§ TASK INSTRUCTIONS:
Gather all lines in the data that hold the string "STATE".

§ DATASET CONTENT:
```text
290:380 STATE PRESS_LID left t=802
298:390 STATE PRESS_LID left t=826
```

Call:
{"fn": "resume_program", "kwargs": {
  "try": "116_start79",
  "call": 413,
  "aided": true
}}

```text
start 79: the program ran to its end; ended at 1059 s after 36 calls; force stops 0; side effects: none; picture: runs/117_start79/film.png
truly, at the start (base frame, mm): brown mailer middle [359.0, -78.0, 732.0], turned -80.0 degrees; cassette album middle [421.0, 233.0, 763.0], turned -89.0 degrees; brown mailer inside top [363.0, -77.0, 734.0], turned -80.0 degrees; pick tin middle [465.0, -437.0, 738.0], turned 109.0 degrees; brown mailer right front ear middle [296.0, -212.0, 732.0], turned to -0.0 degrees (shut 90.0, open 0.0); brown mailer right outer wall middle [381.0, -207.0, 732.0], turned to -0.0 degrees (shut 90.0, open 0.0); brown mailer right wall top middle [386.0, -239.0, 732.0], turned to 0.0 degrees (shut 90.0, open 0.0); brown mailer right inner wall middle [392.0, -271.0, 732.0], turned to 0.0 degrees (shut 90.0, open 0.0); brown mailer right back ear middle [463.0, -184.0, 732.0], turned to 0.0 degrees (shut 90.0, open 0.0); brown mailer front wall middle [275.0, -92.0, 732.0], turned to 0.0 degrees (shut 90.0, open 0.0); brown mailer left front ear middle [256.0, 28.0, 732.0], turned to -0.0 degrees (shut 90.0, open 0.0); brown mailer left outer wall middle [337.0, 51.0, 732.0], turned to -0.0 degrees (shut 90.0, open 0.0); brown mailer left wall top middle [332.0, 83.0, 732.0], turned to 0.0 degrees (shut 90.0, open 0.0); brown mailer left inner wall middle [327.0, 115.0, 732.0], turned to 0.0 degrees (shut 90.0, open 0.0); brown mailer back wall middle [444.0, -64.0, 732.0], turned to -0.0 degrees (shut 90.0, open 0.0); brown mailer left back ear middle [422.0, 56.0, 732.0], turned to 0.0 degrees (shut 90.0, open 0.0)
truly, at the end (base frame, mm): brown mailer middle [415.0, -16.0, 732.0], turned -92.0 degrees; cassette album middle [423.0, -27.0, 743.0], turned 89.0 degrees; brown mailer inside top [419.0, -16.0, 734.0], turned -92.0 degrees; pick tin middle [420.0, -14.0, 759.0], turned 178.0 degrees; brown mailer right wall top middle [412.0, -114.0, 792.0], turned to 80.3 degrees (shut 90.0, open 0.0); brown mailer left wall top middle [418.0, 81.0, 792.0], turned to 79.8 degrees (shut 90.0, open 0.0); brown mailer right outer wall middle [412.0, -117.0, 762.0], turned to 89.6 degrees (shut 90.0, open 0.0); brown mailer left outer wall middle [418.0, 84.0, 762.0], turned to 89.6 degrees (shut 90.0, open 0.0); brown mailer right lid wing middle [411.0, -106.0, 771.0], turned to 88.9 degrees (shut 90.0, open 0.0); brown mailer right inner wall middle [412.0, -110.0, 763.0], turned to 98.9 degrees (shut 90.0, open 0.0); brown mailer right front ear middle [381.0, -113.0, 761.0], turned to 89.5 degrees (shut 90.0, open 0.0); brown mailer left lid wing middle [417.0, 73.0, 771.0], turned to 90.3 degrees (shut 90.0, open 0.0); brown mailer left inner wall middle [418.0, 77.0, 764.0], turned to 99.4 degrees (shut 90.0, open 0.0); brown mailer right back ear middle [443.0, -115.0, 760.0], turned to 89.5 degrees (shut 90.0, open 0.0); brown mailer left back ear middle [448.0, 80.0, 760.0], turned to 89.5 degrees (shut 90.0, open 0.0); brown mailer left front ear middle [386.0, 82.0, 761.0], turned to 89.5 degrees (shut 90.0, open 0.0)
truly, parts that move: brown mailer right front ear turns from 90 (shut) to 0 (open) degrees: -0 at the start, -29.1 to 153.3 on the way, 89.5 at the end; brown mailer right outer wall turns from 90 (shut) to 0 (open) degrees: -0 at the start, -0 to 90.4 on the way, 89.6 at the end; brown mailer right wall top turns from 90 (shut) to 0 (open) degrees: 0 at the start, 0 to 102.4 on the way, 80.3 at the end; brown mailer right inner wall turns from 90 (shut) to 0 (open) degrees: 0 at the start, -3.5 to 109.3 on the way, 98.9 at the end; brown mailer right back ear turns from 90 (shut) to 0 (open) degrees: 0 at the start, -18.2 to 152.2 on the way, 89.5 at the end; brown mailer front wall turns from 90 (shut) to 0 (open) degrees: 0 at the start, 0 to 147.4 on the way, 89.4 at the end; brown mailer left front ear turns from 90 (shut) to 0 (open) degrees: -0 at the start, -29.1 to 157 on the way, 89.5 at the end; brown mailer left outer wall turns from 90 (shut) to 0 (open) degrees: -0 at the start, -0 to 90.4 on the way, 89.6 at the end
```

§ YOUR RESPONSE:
290:380 STATE PRESS_LID left t=802
298:390 STATE PRESS_LID left t=826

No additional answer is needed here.